Mrs. Q had had the audacity to circle a chapter heading about how people can’t go it alone.
All her notes and highlights were for herself, but I felt reproached nonetheless.
I rolled my eyes and kept reading. Eventually, I came across the chapter in which a man tells Brown that men suffer from shame, too.
Even worse, according to this man, women couldn’t handle it if a man expressed raw emotion despite saying that’s what they wanted.
A lump formed in my throat as I thought about . . . my father. Did shame explain why he’d done the things he had? Or hadn’t done the things he didn’t do, as the case might be.
Nope. Putting those memories right back in the vault where they belonged.
Shame didn’t excuse some of the things he’d said to me.
Unfortunately, being a child didn’t absolve me from my part in the drama, either.
My kitten jumped into my lap and settled in the middle of my book like the world’s cutest, fluffiest, most misshapen bookmark.
“It’s very difficult to read through you,” I said.
She purred.
“I suppose you want to be petted?”
If there had been a subtitle for our situation, it would’ve said “purring intensifies.”
“How am I supposed to learn about embracing vulnerability and shame if there’s a cat in the middle of my book?”
She rolled over on her back, baring her belly and blinking slowly at me.
That little, fuzzy belly called to me. I wanted desperately to feel her fur, but would she close her claws over my hand and bite me to form the world’s cutest bear trap?
She arched her back and exposed more belly.
“Oh, so you’re going to show me how to be vulnerable, huh?”
My only answer was more purring and tiny air biscuits. Tentatively, gently, I reached down to rub her belly, and it was as soft as I’d imagined. She did close her paws around me, but no claws.
“Look at you, my little queen of vulnerability. I’m gonna call you Brené Brown.”
Wait. My queen? I was not going to keep this cat, much less elevate her to royal status.
I couldn’t even finish the thought still believing it was true.
It was too late.
I’d named her. We were bound together for the duration, so there was no need to call the cat shelter.
At the mere thought of taking my sweet Brené Brown to a shelter, my heart hurt. I couldn’t, and I wouldn’t.
Unaware of my inner turmoil, she yawned before sliding out of my book and curling up to sleep on my lap.

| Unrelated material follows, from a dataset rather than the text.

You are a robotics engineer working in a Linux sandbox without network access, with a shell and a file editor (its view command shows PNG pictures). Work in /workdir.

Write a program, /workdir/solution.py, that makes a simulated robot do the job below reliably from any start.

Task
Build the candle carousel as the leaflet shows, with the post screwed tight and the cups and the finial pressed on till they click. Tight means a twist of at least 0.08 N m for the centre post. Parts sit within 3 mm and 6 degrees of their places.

Trapped, I had no choice but to continue reading her namesake’s book.
While I was brushing my teeth before bed, I got the phone call from Trista that I’d been half expecting. She didn’t even bother with hello. “Did you mean it when you said you could find my husband?”
“Yes. Finding people who don’t want to be found is one of the things I do,” I said cautiously.
“Money’s back on the table if you can find him in the next month and serve him with divorce papers.”
“You’re on,” I said.
“I just want this all to be over,” she said.
“Then I’ll do my best to make it sooner rather than later.”
We made arrangements for me to meet her the next morning.